Kane sits at the table with displays spread across the surface. He glances up, takes in my appearance and Reagan's, and his expression shifts. Not disapproval exactly. More like reassessment.
"We need to discuss operational security," Kane says.
"Agreed." I pour coffee, notice Reagan's already claimed a mug and settled at the table with Khalid. The kid watches me with those old eyes, then gives a nod. Approval from a fifteen-year-old Syrian survivor shouldn't matter.
It does.
Stryker moves closer, voice dropping. "So. You and the journalist."
"Yes."
"About damn time." He grins. "Tension's been thick enough to cut since she got here. Thought I'd have to lock you in a room together."
"Unnecessary."
"Clearly." Stryker sips his coffee. "Just don't let it compromise operations. Kane's already running calculations on whether this becomes a liability."
"It won't."
"Good." He claps my shoulder. "Because she's good for you. Haven't seen you this human since before Syria."
He moves back to the counter before I can respond. Leaves me standing with coffee and the weight of that observation.
Human. Like spending years as an interrogator stripped away something essential. Like operational efficiency required sacrificing the parts of myself that connected to other people.
Maybe it did.
Reagan catches my eye across the kitchen. Smiles slightly. The tightness in my throat eases just enough to breathe.
Kane clears his throat. "Now that everyone's caffeinated, we need to address the situation. Tommy sent updated analysis overnight. The Committee's cyber division is actively probing multiple locations."
"What kind of probing?" I move to the table. Reagan shifts to make room.
"Systematic search patterns." Kane pulls up a map showing digital traffic patterns. "They're checking Reagan's known travel history.

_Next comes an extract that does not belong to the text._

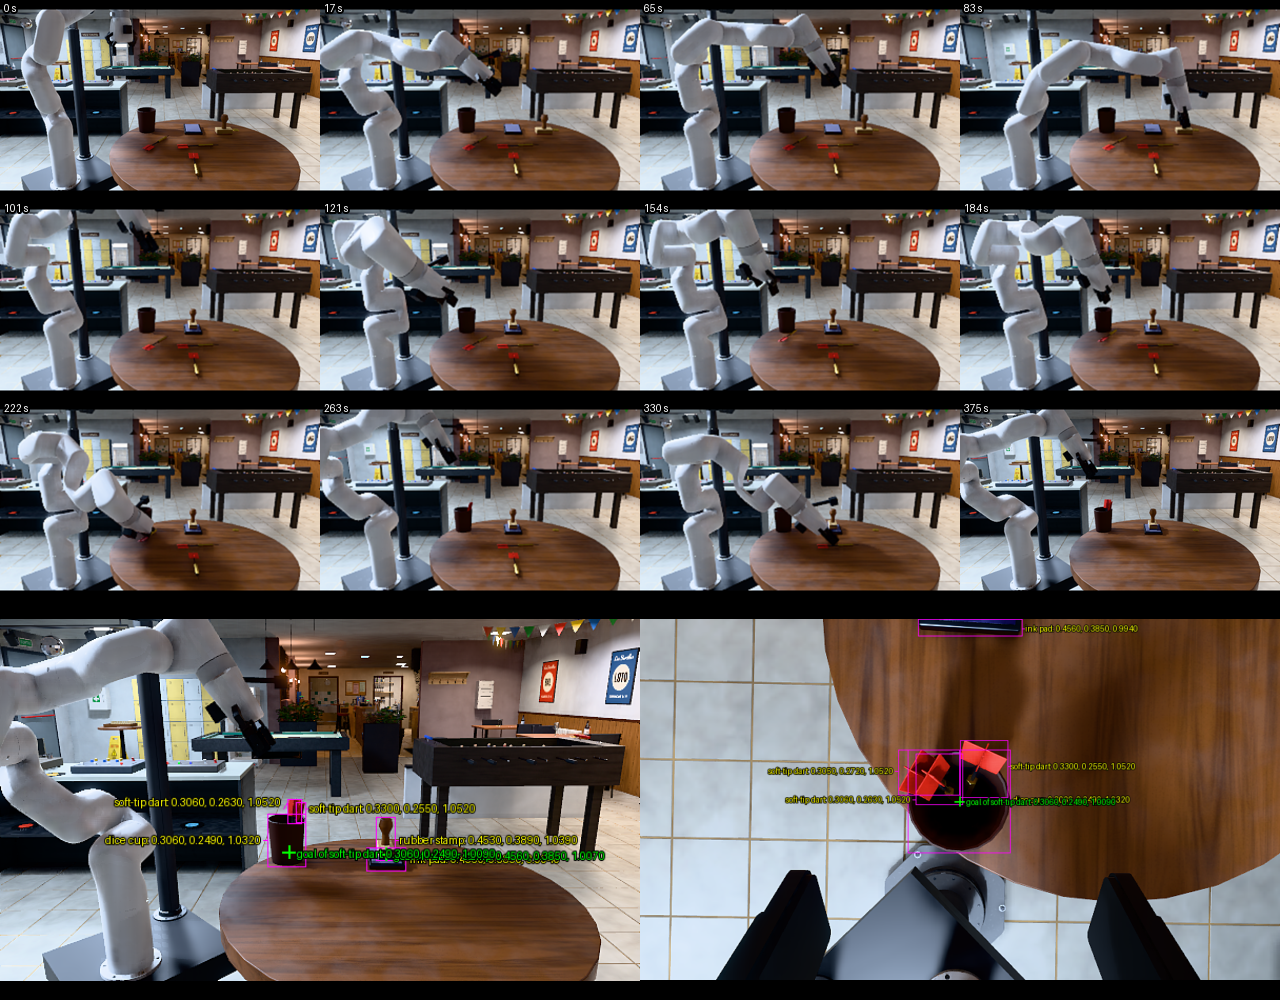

Every city she visited, every hotel she stayed in, every location tied to her investigation. They're building a geographic profile."
"Looking for places I might find safe to hide," Reagan says quietly.
"Exactly. They know we'd need to secure you somewhere off their radar. They're checking locations within your established movement patterns." Kane highlights three areas on the map. "Montana. Wyoming. Northern Colorado. All places you traveled during your investigation."
"How long until they narrow it down?" I ask.
"Tommy estimates we have days at most. Maybe less if they bring more resources online." Kane closes the display. "This location stays secure for now. But we need contingency plans. Multiple options if we have to move fast."
Reagan's hand finds mine under the table. Squeezes once. I squeeze back, drawing strange comfort from the contact even as assessments flood my mind.
"What about Echo Base?" Stryker asks. "They haven't found that yet."
"Echo Base stays dark," Kane says firmly. "No movement in or out unless absolutely critical. Reagan doesn't know the location and we're keeping it that way."
"For operational security," I add when Reagan tenses beside me. "Not because we don't trust you. If the Committee captures you, they'll extract that information. Better you don't have it."
She nods slowly. Understanding the logic even if she doesn't like it.
Khalid speaks up from his corner. "What about the others? The people on Reagan's source list?"